In Michael Bay’s 13 Hours: The Secret Soldiers of Benghazi, a gang of shouting, masked men storm the American diplomatic compound in Benghazi, fire holes through an American flag and burn the ambassador’s opulent lodging to the ground. Ambassador Chris Stevens is breathing in dangerous amounts of smoke. Our American heroes are just a mile away, armed to the teeth and ready to come to the rescue.
But that’s against orders, according to Bay’s telling. “You will wait,” the pudgy CIA commander tells the armed operatives at the nearby base who are desperate to go help. “Stand down!”
Reports show that the chief CIA commander at the nearby annex in Benghazi did tell the team of American security personnel to wait before rushing to the diplomatic compound. Operatives had “tactical disagreements about the speed with which the team should depart,” according to a House accounting of the incident. But there is no evidence of a “stand down” order that would have stopped American help from reaching the compound. And it’s unclear that any different decisions on the night of September 11, 2012—from the top brass in Washington to the CIA at the annex next door—could have saved the ambassador.
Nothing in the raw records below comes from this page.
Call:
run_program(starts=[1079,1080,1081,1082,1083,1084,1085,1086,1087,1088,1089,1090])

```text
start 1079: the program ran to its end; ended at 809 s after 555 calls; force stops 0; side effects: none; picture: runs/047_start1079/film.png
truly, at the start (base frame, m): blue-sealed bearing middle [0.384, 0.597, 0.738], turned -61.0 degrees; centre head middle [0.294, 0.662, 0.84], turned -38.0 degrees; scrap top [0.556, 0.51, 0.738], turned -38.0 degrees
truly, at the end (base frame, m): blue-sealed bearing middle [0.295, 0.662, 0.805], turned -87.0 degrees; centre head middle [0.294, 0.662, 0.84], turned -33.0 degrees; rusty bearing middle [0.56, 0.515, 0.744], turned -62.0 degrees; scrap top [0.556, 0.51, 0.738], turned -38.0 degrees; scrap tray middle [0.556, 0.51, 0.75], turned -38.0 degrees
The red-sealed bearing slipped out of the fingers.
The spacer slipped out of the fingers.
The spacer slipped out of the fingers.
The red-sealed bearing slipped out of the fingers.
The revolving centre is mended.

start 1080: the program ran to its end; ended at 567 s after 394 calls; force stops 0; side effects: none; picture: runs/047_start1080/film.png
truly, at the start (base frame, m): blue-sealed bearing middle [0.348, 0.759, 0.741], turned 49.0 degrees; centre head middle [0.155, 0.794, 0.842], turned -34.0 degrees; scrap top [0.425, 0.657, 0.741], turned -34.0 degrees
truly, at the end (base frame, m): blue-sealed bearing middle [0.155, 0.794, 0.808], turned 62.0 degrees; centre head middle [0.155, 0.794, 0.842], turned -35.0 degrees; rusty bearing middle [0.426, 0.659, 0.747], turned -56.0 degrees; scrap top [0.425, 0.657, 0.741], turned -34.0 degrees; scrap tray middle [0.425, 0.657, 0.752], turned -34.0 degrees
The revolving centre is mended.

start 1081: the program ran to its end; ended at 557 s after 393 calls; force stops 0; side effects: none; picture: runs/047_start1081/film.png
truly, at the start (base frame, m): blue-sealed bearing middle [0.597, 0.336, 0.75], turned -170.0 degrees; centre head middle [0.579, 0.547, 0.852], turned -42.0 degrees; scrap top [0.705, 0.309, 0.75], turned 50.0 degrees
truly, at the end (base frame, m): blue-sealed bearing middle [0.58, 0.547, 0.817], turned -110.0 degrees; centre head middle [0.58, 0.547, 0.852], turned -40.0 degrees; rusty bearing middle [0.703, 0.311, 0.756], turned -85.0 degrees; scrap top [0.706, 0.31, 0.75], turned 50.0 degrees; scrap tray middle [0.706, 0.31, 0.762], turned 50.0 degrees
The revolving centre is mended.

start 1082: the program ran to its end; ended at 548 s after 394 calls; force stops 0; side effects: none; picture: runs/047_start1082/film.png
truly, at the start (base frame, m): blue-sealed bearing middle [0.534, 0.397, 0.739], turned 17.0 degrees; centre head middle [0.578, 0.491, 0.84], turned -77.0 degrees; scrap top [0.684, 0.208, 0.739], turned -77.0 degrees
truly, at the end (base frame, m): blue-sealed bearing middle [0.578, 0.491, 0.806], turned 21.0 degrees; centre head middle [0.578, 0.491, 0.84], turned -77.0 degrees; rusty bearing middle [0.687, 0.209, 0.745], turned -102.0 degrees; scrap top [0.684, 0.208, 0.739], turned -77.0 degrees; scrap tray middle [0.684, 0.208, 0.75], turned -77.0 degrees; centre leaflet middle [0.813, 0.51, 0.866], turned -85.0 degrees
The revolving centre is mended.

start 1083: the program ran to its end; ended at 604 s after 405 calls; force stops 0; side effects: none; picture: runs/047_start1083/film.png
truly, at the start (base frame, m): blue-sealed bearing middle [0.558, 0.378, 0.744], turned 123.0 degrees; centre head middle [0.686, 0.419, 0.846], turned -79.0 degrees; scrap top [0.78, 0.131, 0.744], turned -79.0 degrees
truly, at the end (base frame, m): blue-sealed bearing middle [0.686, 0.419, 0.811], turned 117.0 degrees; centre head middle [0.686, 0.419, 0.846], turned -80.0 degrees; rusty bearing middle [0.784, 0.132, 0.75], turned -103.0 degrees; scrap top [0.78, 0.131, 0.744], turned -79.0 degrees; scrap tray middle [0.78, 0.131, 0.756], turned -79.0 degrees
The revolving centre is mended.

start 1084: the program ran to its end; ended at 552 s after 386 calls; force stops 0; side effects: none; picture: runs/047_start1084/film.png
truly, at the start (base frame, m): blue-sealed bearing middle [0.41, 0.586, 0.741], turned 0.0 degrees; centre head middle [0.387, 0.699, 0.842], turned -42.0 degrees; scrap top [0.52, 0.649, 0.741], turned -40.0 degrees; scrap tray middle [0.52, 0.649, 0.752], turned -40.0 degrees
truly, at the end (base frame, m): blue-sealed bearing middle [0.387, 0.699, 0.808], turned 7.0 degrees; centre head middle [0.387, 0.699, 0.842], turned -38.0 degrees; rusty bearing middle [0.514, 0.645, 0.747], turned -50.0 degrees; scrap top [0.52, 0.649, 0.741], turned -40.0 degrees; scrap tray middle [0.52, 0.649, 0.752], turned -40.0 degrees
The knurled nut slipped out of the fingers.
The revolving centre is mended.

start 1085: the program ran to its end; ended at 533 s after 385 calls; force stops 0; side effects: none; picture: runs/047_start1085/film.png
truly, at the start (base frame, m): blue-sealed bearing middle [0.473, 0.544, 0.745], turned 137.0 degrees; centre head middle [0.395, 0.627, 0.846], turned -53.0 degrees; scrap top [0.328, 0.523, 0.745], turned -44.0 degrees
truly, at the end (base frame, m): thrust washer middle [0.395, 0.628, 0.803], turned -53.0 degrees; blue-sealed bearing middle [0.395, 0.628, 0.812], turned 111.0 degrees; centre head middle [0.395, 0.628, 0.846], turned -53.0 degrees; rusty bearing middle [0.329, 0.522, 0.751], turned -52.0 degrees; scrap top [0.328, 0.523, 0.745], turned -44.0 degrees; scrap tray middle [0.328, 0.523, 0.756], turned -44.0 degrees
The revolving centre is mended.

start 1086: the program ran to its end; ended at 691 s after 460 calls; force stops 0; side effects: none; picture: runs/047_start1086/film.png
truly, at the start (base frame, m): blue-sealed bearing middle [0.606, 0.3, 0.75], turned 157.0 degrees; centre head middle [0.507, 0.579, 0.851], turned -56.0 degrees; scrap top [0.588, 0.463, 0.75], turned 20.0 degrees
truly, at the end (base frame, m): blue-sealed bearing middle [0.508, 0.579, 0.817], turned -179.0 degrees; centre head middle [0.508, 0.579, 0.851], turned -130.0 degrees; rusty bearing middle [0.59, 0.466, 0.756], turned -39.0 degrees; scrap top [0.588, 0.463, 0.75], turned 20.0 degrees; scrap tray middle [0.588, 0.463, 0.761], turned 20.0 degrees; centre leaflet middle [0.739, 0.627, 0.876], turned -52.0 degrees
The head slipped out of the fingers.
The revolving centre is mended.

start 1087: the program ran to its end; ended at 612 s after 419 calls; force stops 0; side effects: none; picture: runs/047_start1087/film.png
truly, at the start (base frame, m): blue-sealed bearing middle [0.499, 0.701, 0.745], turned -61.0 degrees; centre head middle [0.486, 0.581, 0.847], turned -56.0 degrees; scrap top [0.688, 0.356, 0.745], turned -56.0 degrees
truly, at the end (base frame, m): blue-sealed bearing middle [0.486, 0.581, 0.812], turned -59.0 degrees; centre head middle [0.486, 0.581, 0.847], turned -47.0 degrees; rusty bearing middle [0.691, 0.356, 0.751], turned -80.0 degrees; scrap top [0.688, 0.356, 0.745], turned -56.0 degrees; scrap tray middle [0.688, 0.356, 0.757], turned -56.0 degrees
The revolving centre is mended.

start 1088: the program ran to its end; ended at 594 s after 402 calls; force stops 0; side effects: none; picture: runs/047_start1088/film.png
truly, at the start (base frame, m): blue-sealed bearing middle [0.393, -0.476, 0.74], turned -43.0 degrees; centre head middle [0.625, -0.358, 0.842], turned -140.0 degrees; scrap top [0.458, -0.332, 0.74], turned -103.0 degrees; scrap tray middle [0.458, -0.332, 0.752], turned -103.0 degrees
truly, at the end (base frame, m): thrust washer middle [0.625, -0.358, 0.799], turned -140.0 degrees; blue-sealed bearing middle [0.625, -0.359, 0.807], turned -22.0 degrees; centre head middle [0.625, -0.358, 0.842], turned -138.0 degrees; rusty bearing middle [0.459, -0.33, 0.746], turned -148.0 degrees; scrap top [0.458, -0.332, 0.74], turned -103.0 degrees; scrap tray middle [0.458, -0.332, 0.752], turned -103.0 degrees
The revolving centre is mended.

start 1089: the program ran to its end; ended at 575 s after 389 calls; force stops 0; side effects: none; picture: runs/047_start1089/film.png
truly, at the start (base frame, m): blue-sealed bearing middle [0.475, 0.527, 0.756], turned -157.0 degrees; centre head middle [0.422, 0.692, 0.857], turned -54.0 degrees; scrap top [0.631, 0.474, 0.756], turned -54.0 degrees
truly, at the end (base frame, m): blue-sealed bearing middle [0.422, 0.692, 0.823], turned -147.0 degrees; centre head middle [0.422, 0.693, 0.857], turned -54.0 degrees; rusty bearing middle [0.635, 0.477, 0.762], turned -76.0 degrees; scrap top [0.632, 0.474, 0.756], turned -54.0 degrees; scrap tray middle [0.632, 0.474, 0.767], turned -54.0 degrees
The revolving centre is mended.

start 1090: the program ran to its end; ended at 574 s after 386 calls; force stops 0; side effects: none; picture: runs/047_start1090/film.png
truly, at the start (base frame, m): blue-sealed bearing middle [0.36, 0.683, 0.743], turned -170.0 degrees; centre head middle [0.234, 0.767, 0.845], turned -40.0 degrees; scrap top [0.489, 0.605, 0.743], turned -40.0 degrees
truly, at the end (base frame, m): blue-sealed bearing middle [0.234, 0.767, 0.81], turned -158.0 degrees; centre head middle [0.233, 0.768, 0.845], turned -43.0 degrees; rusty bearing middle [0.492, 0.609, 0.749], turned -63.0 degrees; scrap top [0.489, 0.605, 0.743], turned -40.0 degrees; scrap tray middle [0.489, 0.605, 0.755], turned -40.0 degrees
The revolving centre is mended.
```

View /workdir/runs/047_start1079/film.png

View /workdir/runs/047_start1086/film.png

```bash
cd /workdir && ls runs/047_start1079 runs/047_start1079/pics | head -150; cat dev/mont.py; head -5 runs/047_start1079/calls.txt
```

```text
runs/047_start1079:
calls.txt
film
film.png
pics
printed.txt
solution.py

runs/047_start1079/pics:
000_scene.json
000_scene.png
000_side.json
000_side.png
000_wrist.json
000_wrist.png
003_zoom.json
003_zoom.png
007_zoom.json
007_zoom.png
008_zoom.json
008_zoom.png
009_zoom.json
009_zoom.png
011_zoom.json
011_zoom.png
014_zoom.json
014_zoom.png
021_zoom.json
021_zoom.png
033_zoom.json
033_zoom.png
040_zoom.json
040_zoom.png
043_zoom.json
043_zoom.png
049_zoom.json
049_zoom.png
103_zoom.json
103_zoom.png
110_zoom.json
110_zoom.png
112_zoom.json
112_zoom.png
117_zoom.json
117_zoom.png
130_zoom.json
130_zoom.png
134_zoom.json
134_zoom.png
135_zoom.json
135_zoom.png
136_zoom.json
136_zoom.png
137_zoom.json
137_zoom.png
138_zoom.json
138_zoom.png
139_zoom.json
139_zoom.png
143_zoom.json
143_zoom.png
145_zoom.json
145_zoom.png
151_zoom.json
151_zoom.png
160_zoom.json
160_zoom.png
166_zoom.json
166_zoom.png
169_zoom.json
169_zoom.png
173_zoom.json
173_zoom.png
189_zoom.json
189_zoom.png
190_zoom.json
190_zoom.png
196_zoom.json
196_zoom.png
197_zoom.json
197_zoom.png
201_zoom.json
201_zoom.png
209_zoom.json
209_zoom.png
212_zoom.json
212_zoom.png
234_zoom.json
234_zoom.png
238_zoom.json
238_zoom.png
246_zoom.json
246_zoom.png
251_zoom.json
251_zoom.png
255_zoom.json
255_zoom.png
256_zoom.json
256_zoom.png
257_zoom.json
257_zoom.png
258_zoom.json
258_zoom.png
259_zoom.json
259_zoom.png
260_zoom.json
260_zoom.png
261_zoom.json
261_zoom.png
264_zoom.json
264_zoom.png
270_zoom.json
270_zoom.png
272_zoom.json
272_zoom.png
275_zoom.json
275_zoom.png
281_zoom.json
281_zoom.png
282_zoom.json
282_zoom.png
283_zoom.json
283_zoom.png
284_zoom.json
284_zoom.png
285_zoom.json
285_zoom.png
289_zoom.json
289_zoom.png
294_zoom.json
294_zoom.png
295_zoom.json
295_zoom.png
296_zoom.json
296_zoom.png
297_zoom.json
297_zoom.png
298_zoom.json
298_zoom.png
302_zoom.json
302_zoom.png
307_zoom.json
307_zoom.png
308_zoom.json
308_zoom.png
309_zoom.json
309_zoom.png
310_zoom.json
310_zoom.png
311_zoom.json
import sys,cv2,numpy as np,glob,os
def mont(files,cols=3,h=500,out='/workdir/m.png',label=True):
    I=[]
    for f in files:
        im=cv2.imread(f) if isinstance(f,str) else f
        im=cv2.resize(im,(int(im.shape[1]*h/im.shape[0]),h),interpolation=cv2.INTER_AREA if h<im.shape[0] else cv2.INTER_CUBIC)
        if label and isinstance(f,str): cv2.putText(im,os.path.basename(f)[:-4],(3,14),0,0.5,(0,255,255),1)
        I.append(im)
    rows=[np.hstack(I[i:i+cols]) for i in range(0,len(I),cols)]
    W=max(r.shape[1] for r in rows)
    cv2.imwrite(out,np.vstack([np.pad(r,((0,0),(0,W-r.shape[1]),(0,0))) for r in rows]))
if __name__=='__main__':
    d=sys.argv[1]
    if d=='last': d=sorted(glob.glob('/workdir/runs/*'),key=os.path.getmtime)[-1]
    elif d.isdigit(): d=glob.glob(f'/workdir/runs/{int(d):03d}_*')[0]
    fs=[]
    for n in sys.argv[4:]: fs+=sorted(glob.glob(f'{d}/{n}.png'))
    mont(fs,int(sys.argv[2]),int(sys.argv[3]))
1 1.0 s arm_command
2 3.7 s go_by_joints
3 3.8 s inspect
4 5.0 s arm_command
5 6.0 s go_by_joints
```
But that’s not really the point. Benghazi, which has become a byword for disaster, was an avoidable tragedy, in Bay’s telling. As the movie shows, security at the diplomatic compound was fatally thin and warning signs went unheeded. While Hillary Clinton’s name is never mentioned in 13 Hours, Bay’s argument is clear enough, and familiar: Clinton’s world of government technocrats and sheltered professionals failed to protect American lives.
The movie debuts at a politically charged moment. Screened first to the public on Tuesday in Dallas, Texas, at the AT&T Stadium, the film anticipates the Iowa caucuses and a contentious 2016 election when Clinton and President Obama’s legacy will be in the hot seat. Indeed, conservatives are already praising the movie for exposing Uncle Sam’s failures to protect his own. Conservative talk radio host Hugh Hewitt said the movie was “an indictment” that “will leave those who will open their eyes and ears to see and hear seething about Hillary’s massive fail that night in 2012.”
13 Hours falls into a tradition of political films that offer an indictment proved by tragedy. Black Hawk Down (2001) showed the deaths of 18 Americans due to a failed 1993 military operation in Somalia during President Bill Clinton’s tenure, while Fahrenheit 9/11 sought to reveal the fecklessness of President George W. Bush’s foreign policy through the debacle of the Iraq War. This year’s Michael Bay movie is the logical endpoint of the trend: it’s a political movie disguised as a drama, and timed to the start of a presidential election.
Criticism of Clinton’s Washington world is implicit in 13 Hours. Our ersatz Hillary Clinton, the CIA officer in charge of the Benghazi intelligence annex on the night of the attack, is clammy and immediately repellant. “We hired the brightest minds from Harvard and Yale to do their work,” the chief tells the contractors on duty. “The best thing you can do is stay out of their way.” Next door, the rough-hewn, non-Ivy League soldiers spend their days lifting weights, drinking beer and video chatting with their kids and wives back home. Their advice is repeatedly ignored. “If you’ve got useful intel, put it in a memo,” says the CIA’s Hillary stand-in. Despite the apparent dangers in Libya, there is little protection.
Once the action begins, the Americans are left high and dry. “The gunship is out of fueling range—that’s what they’re telling me,” says one of the Americans after communicating with headquarters at home. “I called for air support. It never came,” says another. “We don’t have any f–king support!” says one of our American operatives. Flashed images of top brass at home show us just who didn’t send help—even though little top-down wrongdoing is claimed in the film.
Hillary Clinton has accepted responsibility for not arranging for better security in Libya, though she and the rest of the Obama administration have denied intentionally misleading the public in the days after the attack. In the years since, conservatives’ accusations about her mishandling of the crisis have followed her and damaged her standing. Though she was largely considered to have vindicated herself in a hearing in a House hearing in October, Republicans may very well try to use Benghazi again in the coming months.
Read More: How Hillary Clinton Won the Benghazi Hearing
And if there’s any question that the Bay movie is being used as a political stunt, two Republican groups will host a screening of the movie on Friday in Washington, D.C., and Arkansas Sen. Tom Cotton will speak at the event. Republicans are talking about the potential impact of the movie, which could again help to redefine Benghazi attacks as a moment of failure for Obama and Clinton. “The release of ’13 Hours’ will re-start the conversation over Benghazi and introduce a whole new audience to the events of that night,” Brian O. Walsh, President of Future45, told CNN. “Coming just weeks before the first votes are cast and in the form of a major motion picture from Hollywood, the timing couldn’t be worse for Secretary Clinton.”
13 Hours is likely to be much more popular among conservatives than among the audiences Clinton is trying to woo in the Democratic primary. Whether the movie arouses a latent distrust for Clinton among the voters who matter—that’s a question for Election Day.